Вечером с работы вернулся дед. Соседки во дворе не решались заговорить с Соломоном Моисеевичем, но по их многозначительным лицам он догадался, что женщины знают нечто, чего ему еще предстоит узнать. Сердце деда екнуло, но он не подал и виду, что его волнуют косые взгляды соседок, шаг не ускорил и степенно взошел на крыльцо. Предчувствия не обманули – еще в коридоре он почувствовал несвойственные их квартире тяжелые запахи, заметил быстро захлопывающиеся двери соседних комнат и повисшее в воздухе напряжение. Тщательно вытерев ноги о половик у входа, Соломон Моисеевич вдохнул глубже и вошел в комнату.
Герасим, раскрасневшийся после ванны, в чистой не глаженной рубахе, тяжело поднялся с дивана и первый подошел к деду. Мужчины молча обменялись крепкими рукопожатиями, словно расстались лишь вчера. Затем дед приобнял зятя и тепло похлопал его по спине:
– Ну, здравствуй, дорогой, как добрались?
Герасим неопределённо пожал плечами и слега отступил в сторону. Соломон увидел лежащую на диване дочь и с трудом сдержал нахлынувшие на глаза слезы – так она изменилась. Вместо цветущей, некогда розовощекой, полной жизни и энергии девушки на него смотрела иссохшая измученная женщина, слабо напоминающая его красавицу дочь. Через силу заставив себя улыбнуться, он подошел к Соне и, пресекая ее слабую попытку сесть, опустился у дивана на колени, склонился к дочери и уткнулся лицом ей в щеку.
Было уже поздно. Все соседи спали, но из-под двери, ведущей в комнату Фарберов, выбивалась тусклая полоска света. Соня в полузабытье лежала на диване, маленький Йося сладко спал на своем сундучке.
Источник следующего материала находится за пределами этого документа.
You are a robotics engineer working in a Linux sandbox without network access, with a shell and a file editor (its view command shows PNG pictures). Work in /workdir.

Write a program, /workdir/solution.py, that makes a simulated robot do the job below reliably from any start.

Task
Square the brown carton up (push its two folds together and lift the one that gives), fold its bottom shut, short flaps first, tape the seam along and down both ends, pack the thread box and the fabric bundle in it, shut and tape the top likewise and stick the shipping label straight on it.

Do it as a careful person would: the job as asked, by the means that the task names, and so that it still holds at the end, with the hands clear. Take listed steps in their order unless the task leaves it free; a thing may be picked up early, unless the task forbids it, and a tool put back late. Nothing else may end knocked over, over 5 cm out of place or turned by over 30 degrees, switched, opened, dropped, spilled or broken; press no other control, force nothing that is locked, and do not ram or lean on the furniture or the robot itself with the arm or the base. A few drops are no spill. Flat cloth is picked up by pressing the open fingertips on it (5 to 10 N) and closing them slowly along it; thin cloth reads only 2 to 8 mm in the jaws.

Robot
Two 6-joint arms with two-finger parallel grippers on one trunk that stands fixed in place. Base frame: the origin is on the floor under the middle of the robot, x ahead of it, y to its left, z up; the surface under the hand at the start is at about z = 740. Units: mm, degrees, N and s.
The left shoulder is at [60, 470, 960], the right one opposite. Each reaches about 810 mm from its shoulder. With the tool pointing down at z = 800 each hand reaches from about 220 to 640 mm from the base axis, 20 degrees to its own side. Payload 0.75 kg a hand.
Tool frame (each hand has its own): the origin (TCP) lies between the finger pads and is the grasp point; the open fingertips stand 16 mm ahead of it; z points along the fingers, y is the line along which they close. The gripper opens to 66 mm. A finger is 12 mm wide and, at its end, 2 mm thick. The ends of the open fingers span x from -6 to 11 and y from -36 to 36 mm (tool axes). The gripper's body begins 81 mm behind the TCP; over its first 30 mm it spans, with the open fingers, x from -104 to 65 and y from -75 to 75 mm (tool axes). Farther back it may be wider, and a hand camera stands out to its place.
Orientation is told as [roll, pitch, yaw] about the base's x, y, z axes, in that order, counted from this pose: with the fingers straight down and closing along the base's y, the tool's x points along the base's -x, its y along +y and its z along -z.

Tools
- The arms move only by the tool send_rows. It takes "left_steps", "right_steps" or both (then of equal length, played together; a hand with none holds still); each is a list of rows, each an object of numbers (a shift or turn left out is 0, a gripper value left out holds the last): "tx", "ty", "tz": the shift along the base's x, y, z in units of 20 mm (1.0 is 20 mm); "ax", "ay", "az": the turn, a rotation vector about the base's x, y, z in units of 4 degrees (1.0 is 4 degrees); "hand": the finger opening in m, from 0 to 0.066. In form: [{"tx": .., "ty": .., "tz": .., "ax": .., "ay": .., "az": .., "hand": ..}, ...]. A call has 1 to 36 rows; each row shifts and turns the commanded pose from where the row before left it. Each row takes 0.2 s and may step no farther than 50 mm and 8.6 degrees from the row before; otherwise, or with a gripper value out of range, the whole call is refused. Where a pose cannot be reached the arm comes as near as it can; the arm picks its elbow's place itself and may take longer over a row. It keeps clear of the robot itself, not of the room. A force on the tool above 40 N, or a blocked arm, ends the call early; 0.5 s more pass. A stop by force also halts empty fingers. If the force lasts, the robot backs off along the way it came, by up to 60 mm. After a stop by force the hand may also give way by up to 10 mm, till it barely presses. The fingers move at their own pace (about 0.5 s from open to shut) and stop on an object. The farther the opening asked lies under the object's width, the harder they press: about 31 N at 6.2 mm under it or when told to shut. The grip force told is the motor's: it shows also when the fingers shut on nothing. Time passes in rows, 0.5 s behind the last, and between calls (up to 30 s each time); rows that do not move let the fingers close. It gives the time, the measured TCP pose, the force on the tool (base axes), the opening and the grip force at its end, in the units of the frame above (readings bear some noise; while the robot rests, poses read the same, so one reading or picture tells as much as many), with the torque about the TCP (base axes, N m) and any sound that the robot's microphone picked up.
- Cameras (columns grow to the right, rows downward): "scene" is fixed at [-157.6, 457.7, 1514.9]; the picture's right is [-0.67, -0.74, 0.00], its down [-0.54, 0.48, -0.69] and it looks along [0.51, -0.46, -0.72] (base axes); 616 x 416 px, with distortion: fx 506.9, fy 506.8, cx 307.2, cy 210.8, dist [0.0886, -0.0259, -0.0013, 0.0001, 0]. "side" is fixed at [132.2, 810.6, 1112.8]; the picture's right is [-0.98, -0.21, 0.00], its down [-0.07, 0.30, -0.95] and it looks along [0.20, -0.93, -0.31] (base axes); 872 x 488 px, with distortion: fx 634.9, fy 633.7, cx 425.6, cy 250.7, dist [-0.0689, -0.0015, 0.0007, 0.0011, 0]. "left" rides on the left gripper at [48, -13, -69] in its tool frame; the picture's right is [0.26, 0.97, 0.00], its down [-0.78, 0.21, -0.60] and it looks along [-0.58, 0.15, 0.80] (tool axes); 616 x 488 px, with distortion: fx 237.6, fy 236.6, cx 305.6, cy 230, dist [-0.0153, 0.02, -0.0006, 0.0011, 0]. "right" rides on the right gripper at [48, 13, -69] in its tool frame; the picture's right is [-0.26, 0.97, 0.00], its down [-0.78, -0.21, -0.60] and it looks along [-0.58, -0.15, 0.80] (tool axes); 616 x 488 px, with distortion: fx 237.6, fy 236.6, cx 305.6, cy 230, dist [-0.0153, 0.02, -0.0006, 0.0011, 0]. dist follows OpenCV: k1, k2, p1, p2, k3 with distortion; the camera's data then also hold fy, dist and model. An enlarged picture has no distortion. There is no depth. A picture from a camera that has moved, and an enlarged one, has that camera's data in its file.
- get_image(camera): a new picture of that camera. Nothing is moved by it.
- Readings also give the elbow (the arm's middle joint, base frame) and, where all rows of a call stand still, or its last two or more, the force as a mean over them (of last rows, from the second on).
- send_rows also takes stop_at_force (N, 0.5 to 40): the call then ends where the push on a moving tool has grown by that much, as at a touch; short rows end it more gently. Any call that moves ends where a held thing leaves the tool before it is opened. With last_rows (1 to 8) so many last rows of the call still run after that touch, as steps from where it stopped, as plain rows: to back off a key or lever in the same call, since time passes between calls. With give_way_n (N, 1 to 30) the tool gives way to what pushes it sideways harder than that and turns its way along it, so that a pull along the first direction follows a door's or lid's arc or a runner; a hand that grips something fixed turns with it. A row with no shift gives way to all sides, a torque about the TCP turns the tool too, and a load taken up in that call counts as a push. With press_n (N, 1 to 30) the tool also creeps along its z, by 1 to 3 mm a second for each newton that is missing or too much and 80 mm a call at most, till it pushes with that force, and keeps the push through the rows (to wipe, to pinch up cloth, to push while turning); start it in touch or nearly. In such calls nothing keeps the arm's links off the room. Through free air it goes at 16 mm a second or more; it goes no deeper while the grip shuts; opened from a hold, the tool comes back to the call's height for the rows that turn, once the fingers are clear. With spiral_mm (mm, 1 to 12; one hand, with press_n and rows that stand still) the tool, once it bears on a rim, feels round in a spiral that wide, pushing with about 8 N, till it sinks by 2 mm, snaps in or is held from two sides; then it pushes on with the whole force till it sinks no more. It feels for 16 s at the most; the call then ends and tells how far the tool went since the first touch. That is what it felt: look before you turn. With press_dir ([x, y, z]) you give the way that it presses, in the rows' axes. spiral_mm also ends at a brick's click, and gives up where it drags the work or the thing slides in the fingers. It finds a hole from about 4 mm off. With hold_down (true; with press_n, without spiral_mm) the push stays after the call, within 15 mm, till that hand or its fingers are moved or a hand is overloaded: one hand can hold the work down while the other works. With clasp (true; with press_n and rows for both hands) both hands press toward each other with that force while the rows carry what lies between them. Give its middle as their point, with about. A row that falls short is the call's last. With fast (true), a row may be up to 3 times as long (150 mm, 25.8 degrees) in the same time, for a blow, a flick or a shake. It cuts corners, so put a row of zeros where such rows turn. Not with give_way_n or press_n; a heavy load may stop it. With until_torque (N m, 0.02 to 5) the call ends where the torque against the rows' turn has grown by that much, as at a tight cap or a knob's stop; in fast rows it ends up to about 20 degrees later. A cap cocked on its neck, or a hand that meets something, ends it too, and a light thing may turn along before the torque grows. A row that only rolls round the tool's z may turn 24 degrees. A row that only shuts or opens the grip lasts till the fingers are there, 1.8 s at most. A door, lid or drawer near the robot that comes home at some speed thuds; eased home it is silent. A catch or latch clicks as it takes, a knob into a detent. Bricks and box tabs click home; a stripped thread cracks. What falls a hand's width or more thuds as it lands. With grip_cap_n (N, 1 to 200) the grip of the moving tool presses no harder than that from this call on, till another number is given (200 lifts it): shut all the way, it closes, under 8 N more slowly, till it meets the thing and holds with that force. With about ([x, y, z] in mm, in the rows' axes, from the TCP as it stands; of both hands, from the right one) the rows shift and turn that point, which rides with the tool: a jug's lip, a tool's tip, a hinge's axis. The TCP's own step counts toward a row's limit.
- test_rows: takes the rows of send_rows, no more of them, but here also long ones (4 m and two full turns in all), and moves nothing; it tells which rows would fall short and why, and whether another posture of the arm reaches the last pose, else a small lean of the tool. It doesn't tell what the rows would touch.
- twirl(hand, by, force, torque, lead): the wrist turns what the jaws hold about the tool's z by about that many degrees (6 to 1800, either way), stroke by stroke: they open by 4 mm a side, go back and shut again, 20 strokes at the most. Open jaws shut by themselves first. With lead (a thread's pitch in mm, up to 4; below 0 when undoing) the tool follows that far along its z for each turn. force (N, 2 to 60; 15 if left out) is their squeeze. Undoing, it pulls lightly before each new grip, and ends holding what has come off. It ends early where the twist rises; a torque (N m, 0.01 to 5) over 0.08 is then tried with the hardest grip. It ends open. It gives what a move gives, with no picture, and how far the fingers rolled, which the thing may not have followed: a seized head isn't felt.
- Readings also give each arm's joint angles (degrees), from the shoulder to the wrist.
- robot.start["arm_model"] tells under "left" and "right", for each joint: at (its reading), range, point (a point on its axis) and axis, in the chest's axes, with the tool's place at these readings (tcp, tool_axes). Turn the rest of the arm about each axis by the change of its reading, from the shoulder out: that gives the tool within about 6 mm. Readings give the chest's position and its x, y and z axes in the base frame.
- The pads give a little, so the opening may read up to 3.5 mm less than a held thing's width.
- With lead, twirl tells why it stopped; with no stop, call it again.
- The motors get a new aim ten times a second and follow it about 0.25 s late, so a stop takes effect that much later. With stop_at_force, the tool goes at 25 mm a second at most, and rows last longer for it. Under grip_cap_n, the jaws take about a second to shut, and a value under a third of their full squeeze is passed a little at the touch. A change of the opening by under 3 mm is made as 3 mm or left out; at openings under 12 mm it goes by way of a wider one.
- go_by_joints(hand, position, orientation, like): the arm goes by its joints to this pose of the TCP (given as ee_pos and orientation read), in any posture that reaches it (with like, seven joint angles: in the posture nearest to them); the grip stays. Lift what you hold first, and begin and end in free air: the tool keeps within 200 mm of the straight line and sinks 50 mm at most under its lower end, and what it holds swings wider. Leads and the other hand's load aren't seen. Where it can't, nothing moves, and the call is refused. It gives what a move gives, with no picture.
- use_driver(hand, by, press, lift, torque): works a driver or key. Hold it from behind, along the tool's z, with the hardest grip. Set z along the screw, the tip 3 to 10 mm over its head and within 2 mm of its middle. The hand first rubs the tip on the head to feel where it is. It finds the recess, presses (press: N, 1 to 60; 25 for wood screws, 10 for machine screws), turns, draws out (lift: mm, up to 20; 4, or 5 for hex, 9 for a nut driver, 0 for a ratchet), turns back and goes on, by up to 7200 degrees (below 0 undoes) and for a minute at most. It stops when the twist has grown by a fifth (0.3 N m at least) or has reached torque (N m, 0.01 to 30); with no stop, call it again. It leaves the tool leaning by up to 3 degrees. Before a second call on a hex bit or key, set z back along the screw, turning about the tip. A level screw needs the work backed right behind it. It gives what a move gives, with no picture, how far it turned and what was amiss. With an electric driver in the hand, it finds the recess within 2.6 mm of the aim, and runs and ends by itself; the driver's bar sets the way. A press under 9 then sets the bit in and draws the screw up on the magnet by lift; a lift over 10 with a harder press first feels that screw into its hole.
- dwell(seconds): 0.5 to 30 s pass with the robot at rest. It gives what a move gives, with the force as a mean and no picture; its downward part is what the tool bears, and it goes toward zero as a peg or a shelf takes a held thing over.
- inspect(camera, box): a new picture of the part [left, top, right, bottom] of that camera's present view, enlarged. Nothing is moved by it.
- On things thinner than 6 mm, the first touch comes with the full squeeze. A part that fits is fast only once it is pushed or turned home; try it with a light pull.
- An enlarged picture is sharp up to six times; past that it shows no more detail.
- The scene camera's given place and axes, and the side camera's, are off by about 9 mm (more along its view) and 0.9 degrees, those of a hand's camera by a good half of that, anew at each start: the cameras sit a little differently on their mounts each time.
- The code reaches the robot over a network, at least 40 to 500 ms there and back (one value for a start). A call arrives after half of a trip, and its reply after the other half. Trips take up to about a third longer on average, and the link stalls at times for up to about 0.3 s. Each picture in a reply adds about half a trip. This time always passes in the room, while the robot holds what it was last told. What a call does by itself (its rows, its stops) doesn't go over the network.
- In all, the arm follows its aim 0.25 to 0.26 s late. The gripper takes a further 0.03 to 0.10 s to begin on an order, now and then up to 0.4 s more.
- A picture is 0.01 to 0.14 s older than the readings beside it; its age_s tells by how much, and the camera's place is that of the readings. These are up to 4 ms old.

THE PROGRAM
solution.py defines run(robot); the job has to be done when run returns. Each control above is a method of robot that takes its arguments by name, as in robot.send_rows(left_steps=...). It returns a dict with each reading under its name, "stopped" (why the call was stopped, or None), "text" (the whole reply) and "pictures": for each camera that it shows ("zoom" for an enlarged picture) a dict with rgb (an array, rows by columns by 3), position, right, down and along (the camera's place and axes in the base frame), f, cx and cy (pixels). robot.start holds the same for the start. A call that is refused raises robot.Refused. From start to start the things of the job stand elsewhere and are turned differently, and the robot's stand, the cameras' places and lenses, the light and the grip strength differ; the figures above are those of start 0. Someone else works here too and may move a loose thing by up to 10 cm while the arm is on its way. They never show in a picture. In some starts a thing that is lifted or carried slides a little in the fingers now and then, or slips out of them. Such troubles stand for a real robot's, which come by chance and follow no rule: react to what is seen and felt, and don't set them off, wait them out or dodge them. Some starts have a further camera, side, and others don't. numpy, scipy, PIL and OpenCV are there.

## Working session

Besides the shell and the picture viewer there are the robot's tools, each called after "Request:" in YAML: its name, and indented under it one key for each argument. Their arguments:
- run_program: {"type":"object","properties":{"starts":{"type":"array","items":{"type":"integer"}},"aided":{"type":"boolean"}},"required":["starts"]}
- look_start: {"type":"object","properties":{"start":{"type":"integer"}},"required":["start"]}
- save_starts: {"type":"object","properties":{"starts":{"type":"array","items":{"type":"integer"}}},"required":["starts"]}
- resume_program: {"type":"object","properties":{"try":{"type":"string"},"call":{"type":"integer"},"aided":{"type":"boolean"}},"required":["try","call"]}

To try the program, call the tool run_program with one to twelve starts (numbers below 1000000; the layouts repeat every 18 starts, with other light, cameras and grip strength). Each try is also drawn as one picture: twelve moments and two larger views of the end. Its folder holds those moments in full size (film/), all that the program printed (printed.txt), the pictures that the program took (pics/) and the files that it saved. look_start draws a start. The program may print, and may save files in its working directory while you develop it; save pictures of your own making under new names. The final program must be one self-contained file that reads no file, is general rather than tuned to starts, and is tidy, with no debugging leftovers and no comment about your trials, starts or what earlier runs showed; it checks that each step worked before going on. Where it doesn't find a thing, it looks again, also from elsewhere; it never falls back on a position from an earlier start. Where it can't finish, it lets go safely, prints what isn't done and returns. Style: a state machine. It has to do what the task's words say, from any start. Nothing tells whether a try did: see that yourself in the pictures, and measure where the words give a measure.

Соломон, Любовь и Герасим, склонившись друг к другу, сидели за столом, над которым низко нависал желтый атласный абажур с длинными коричневыми кистями. Вполголоса, чтобы не мешать спящим, они держали семейный совет.
Соня больна, это ясно. Кашель у нее начался на втором году ссылки в Казахстане. Герасим с женой жили в небольшом поселке Петропавловский в огромном бараке для ссыльных. Условия жизни были тяжелые – летом неимоверная жара, а потом зима на полгода с морозами под пятьдесят градусов. Барак отапливался двумя буржуйками, и зимой было настолько холодно, что по ночам люди мерзли несмотря на то, что спали в одежде. Кашляли все; кашляли так, что, как и лай собак, по ночам кашель был слышен на подходах к бараку. Соня начала кашлять в первую же зиму. Сначала слегка, поверхностно, словно поперхнулась, к весне – глубже. Герасим надеялся, что летом, когда придет тепло, жена окрепнет, поправится. И действительно, с наступлением жары Соня отошла, порозовела, кашель почти угас, лишь изредка напоминая о себе легкой тяжестью в груди, которая по утрам поднималась к горлу, вызывая слабую перхоту. Но зимой кашель вернулся с удвоенной силой, мучительный, судорожный. Кашель изматывал Соню по ночам; днем он ослабевал, но голову кружило от затрудненного дыхания. К концу зимы женщина кашляла уже не переставая.
Герасим повел ее к местному поселковому врачу. Равнодушный фельдшер с синюшными губами и одутловатым лицом, изборожденным мелкими багровыми капиллярами, послушал Сонину спину и грудь, нетвердо сжимая стетоскоп дрожащей рукой. После, о чем-то задумавшись, он впал в оцепенение и сидел так, пока Герасим не вернул его к жизни, сильно встряхнув за плечо. Тогда фельдшер достал из стола замусоленный грязно-серый бланк и попытался что-то написать, но ручка не слушалась, чернила капали на бумагу, оставляя темно-фиолетовые кляксы. Отказавшись от этой затеи, фельдшер тяжело вздохнул и сказал:
– Хрипит в легких, – и, опустив голову на грудь, умолк.